Pelosi’s father was a friend of Israel
The Jerusalem Post in 2007 noted:
When Nancy Pelosi, the Speaker of the US House of Representatives, stepped to the podium at a Knesset dinner during her visit earlier this month, she made history in more ways than one. Not only was she the first woman Speaker of the House to address Israel’s lawmakers, Pelosi was also addressing the parliament of a country whose creation her own father championed, at the risk of his career – and perhaps her career, as well. Speaker Pelosi’s father, the late US congressman Thomas D’Alesandro, Jr., of Maryland, was known as a Roosevelt Democrat. What is not widely known is that D’Alesandro broke ranks with president Franklin D. Roosevelt on the issues of rescuing Jews from Hitler and creating a Jewish State. D’Alesandro was one of the congressional supporters of the Bergson Group, a maverick Jewish political action committee that challenged the Roosevelt administration’s policies on the Jewish refugee issue during the Holocaust, and later lobbied against British control of Palestine. The Bergson activists used unconventional tactics to draw attention to the plight of Europe’s Jews, including staging theatrical pageants, organizing a march by 400 rabbis to the White House, and placing more than 200 full-page advertisements in newspapers around the country. Some of those ads featured lists of celebrities, prominent intellectuals, and members of Congress who supported the group – including D’Alesandro. D’Alesandro’s involvement with the Bergson Group was remarkable because he was a Democrat who was choosing to support a group that was publicly challenging a Democratic president.
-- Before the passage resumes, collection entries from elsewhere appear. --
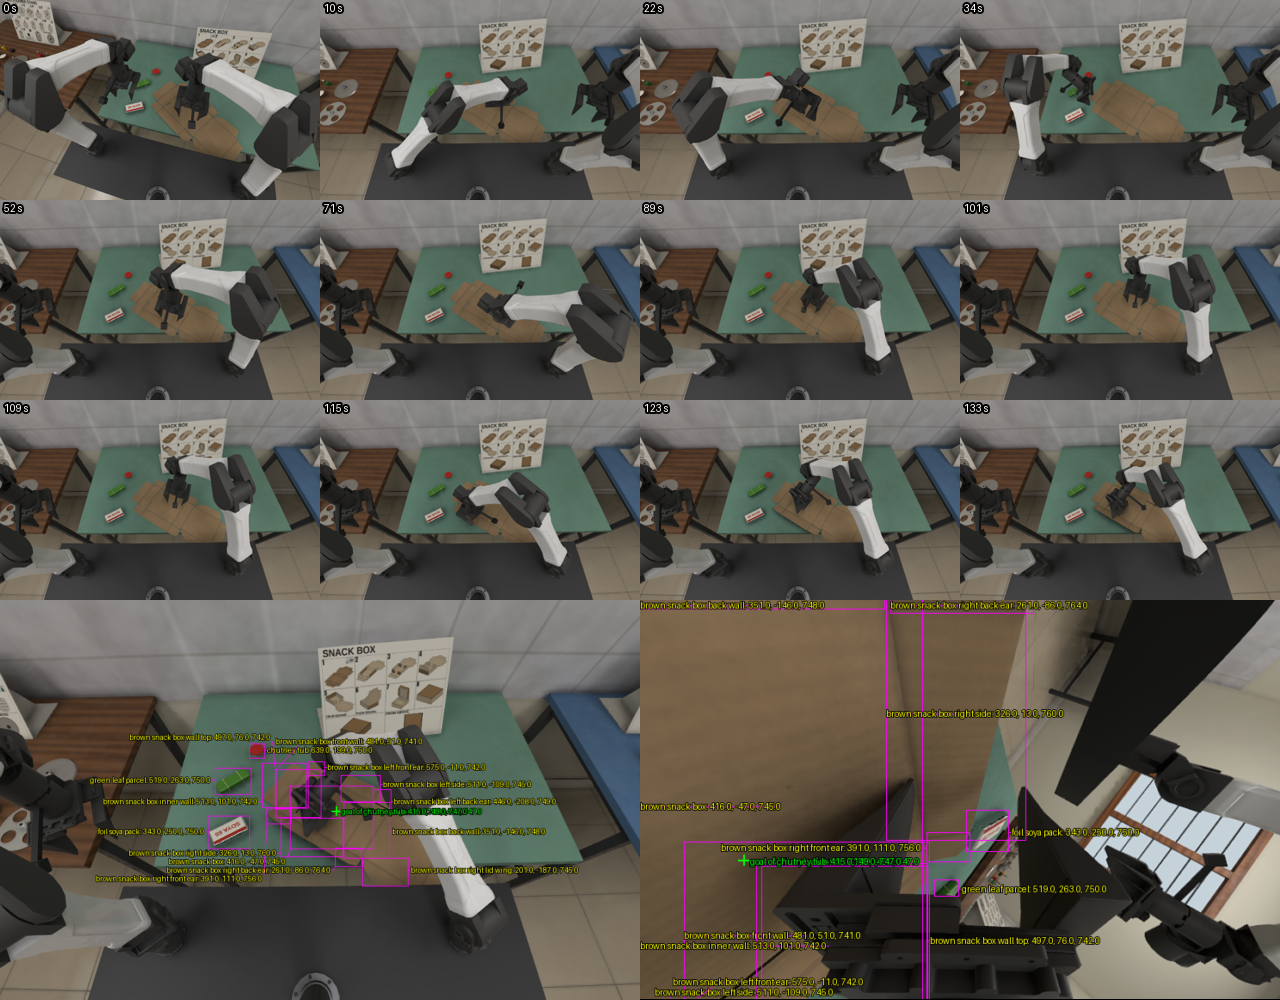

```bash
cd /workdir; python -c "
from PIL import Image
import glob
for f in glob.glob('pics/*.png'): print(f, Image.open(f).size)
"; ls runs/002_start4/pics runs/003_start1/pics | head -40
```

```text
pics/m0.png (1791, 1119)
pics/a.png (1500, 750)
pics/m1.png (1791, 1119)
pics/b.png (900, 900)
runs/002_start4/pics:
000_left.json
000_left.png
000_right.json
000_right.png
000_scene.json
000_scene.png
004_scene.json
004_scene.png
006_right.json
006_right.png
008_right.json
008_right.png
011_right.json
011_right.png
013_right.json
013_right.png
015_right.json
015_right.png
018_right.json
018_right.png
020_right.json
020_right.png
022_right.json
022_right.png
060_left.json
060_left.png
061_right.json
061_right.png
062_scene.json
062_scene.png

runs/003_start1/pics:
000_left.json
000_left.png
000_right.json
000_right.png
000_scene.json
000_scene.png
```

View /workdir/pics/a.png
I admire people who will break with their party leader, when their party leader is wrong.
AFTER THE war, D’Alesandro continued supporting the Bergson Group as it campaigned for the establishment of a Jewish State in Mandatory Palestine. That sometimes meant clashing with the Truman administration, which wavered back and forth on the issue of Jewish statehood.
D’Alesandro died in 1987, two months after his daughter Nancy was first elected to Congress.
I agree with very little of Pelosi’s policies and political outlook. But it is interesting to know more of their background.